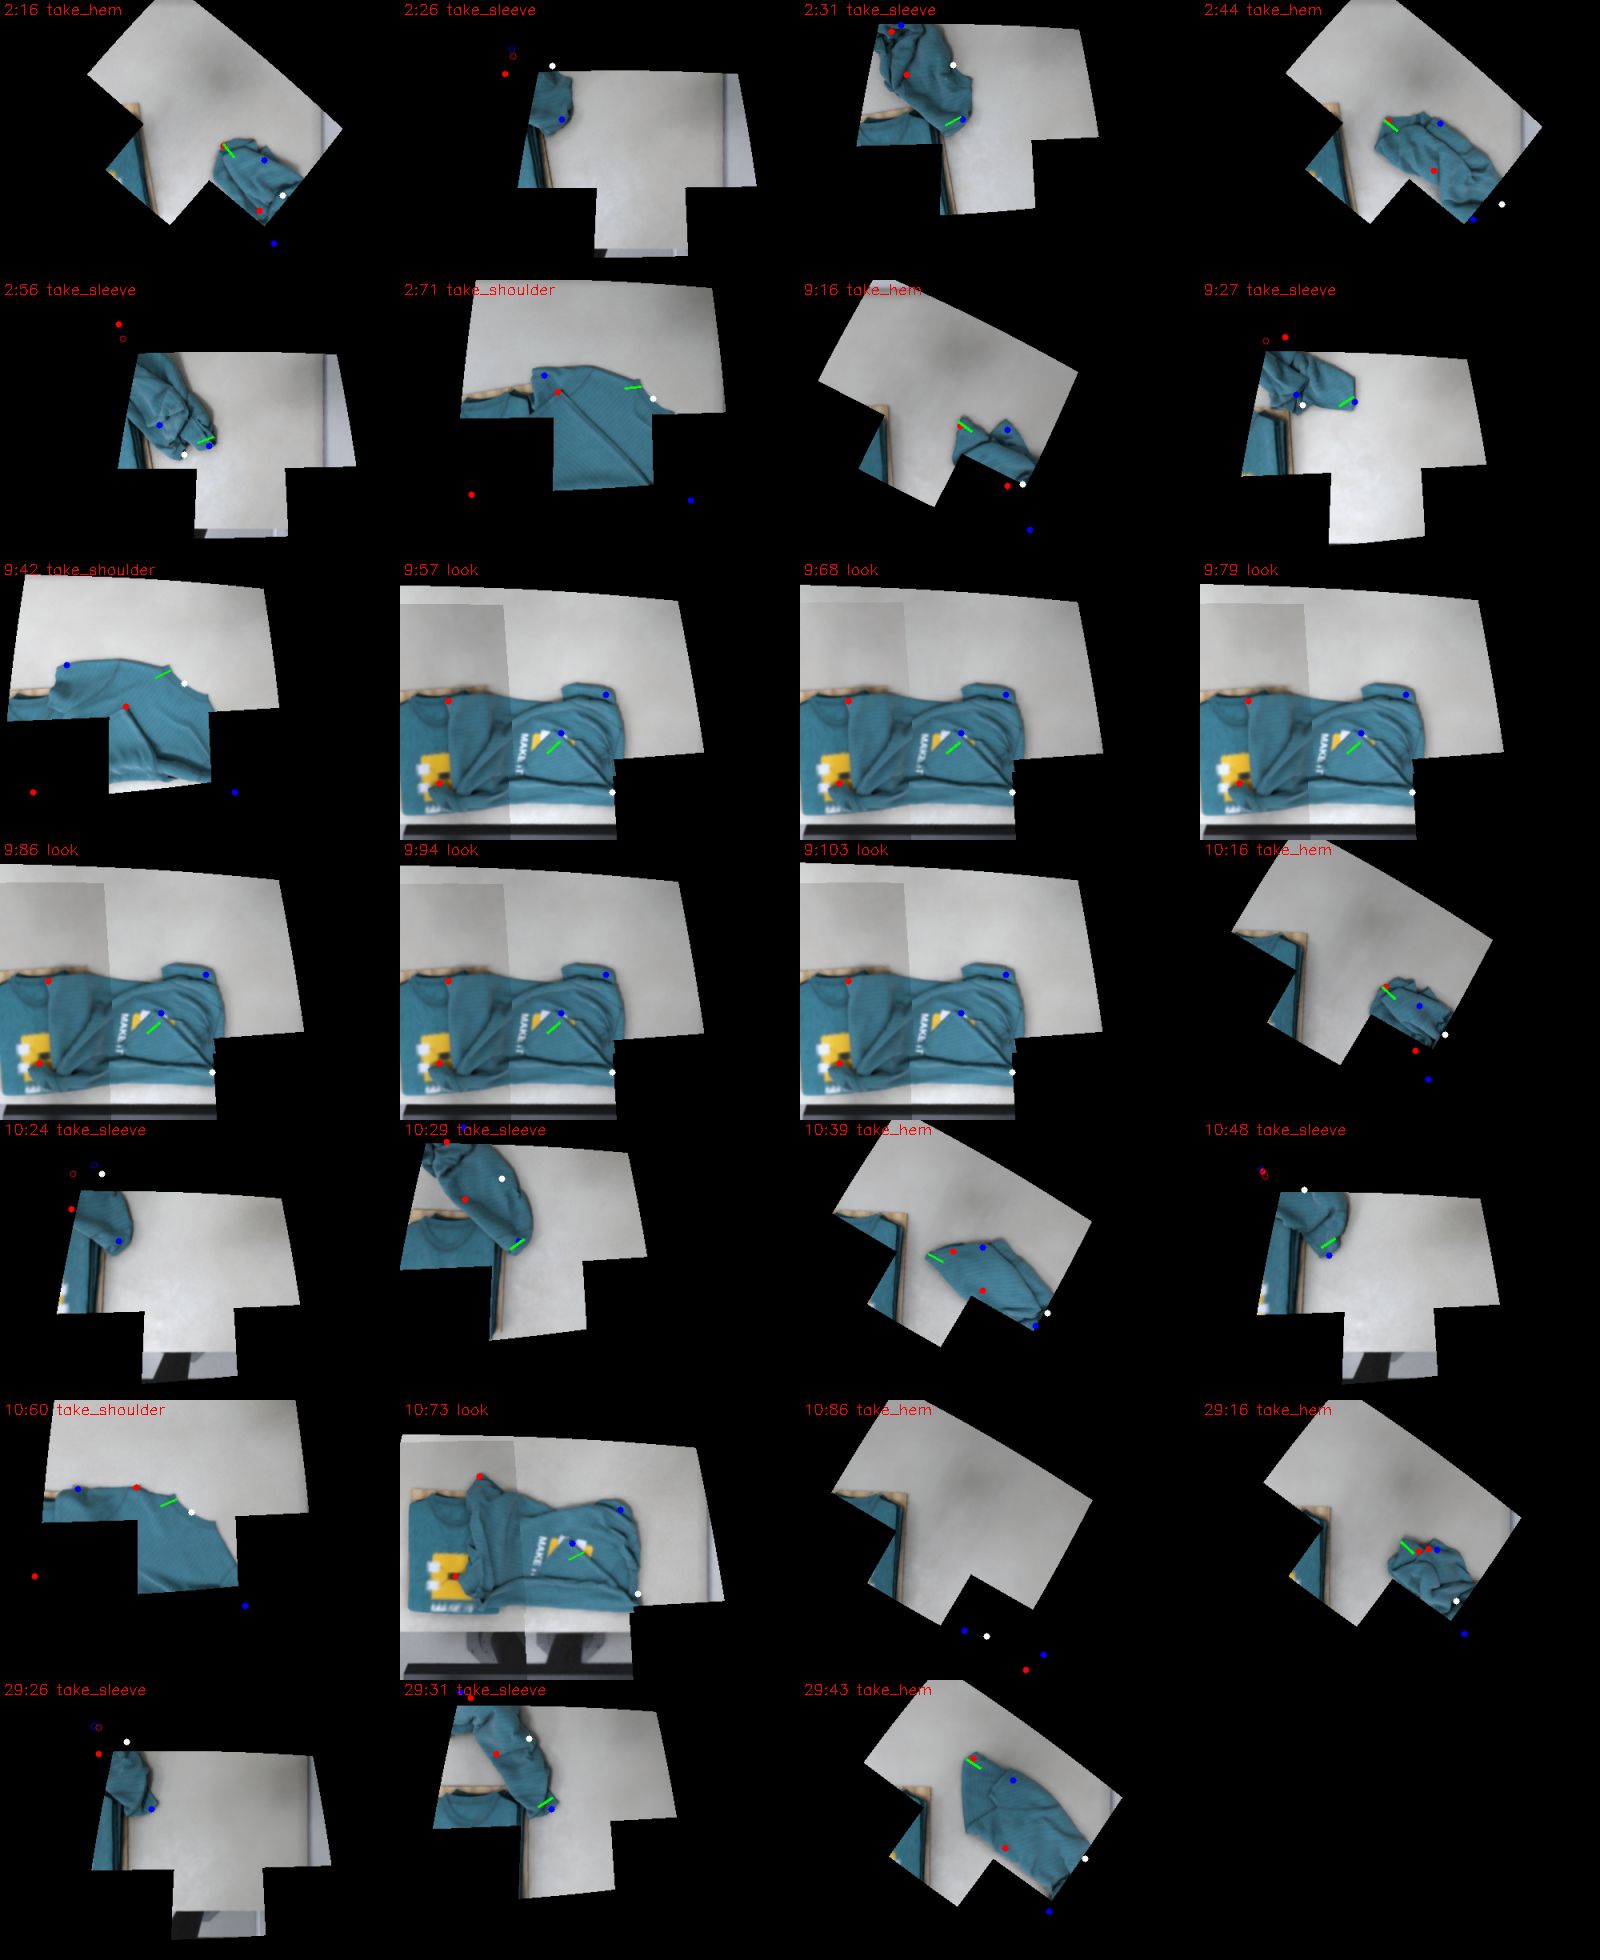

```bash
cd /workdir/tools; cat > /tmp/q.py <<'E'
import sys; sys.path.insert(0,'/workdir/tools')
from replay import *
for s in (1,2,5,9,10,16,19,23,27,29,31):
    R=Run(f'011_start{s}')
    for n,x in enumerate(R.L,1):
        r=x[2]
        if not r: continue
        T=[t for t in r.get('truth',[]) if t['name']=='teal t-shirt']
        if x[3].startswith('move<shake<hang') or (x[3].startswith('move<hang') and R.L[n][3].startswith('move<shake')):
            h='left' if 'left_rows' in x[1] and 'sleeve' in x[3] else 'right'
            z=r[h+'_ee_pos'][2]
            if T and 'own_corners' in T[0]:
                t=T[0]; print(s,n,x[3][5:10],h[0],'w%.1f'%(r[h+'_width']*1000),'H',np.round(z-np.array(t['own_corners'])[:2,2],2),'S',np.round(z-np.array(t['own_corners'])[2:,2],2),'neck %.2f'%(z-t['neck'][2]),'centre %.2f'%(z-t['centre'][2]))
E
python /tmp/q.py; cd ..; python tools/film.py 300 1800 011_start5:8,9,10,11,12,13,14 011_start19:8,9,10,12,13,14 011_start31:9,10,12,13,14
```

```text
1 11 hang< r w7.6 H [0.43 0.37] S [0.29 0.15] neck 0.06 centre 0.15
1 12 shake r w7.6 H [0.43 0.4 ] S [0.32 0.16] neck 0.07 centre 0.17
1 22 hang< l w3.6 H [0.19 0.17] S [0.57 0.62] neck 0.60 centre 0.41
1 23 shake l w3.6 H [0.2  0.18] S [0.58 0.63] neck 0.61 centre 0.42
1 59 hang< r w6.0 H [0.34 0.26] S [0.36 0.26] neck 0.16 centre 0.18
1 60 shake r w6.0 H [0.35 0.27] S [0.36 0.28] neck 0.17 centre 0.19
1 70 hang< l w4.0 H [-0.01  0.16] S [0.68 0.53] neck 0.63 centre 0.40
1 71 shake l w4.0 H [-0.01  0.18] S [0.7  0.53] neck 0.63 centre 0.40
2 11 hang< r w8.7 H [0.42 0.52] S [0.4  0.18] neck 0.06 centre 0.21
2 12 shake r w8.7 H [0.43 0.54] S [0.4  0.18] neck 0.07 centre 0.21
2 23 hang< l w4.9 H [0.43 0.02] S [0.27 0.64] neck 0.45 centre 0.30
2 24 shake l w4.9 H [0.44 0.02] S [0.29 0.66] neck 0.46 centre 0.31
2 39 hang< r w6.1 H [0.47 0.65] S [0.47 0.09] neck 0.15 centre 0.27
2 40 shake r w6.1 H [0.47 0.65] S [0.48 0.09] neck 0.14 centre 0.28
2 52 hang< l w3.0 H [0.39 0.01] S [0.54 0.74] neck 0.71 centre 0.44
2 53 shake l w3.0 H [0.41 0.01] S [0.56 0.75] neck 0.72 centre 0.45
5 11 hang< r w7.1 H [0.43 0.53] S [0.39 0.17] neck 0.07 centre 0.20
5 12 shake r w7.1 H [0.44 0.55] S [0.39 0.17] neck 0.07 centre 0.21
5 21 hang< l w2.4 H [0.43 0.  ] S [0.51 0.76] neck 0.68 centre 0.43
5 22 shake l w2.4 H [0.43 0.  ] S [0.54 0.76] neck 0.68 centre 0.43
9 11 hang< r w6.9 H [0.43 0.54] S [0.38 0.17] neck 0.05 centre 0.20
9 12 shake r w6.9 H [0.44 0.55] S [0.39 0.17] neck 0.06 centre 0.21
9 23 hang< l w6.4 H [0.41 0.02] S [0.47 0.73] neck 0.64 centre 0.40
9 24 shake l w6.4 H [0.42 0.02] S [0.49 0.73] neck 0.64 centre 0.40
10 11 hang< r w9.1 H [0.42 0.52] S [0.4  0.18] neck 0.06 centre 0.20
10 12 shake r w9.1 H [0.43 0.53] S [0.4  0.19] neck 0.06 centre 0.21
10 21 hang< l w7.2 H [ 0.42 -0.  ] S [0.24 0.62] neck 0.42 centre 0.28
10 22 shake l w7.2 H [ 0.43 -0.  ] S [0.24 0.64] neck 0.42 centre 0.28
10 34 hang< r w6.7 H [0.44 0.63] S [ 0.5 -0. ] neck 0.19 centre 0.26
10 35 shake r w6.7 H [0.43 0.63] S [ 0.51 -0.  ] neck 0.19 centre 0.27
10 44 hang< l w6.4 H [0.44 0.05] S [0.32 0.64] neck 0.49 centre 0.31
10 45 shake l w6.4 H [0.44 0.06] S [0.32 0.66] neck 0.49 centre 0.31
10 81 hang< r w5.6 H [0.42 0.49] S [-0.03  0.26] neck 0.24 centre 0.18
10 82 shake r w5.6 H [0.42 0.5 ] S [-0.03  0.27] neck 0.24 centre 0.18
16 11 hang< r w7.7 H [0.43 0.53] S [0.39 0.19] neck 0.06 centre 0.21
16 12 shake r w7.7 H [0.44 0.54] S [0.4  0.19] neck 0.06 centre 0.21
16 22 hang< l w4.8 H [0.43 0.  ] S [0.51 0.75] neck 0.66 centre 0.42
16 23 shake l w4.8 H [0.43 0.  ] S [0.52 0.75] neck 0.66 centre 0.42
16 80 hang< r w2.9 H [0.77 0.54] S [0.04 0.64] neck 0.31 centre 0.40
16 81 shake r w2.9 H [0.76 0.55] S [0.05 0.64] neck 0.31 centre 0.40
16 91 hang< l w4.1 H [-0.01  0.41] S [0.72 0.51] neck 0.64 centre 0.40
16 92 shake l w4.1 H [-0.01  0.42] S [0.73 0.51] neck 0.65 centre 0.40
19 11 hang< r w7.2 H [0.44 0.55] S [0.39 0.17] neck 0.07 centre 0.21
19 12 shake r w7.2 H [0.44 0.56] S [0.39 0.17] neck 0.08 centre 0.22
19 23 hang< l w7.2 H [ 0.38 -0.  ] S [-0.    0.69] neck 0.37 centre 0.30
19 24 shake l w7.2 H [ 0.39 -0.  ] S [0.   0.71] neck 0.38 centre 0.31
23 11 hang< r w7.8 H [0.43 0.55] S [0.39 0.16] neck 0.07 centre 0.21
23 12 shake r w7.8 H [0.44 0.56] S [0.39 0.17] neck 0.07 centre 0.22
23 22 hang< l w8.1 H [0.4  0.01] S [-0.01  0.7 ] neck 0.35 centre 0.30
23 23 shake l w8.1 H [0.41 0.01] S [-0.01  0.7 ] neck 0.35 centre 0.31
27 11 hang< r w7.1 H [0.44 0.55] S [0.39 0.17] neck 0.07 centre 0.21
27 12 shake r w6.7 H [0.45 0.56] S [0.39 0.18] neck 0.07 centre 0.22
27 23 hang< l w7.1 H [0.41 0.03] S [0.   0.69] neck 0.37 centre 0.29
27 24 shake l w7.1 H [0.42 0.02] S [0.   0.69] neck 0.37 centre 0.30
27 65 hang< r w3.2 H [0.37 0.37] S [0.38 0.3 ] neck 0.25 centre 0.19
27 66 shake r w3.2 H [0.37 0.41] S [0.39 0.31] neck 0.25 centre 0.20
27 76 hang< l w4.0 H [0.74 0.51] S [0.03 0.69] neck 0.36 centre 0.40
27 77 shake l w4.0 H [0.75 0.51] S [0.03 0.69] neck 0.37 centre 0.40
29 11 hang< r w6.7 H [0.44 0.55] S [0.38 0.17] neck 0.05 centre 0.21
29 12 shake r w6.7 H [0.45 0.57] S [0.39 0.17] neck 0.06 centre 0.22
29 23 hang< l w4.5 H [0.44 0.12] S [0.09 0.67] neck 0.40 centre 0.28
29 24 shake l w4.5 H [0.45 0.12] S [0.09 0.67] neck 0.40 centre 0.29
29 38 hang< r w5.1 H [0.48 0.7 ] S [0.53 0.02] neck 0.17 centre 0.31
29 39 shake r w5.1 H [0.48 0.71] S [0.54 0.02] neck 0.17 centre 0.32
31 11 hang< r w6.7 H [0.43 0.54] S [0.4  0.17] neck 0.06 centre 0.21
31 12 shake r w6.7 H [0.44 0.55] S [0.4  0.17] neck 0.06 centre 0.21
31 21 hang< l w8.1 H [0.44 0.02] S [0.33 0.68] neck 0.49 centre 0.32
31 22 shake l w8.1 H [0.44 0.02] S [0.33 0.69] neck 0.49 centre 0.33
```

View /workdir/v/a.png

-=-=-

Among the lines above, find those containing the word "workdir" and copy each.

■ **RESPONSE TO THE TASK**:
cd /workdir/tools; cat > /tmp/q.py <<'E'
import sys; sys.path.insert(0,'/workdir/tools')
View /workdir/v/a.png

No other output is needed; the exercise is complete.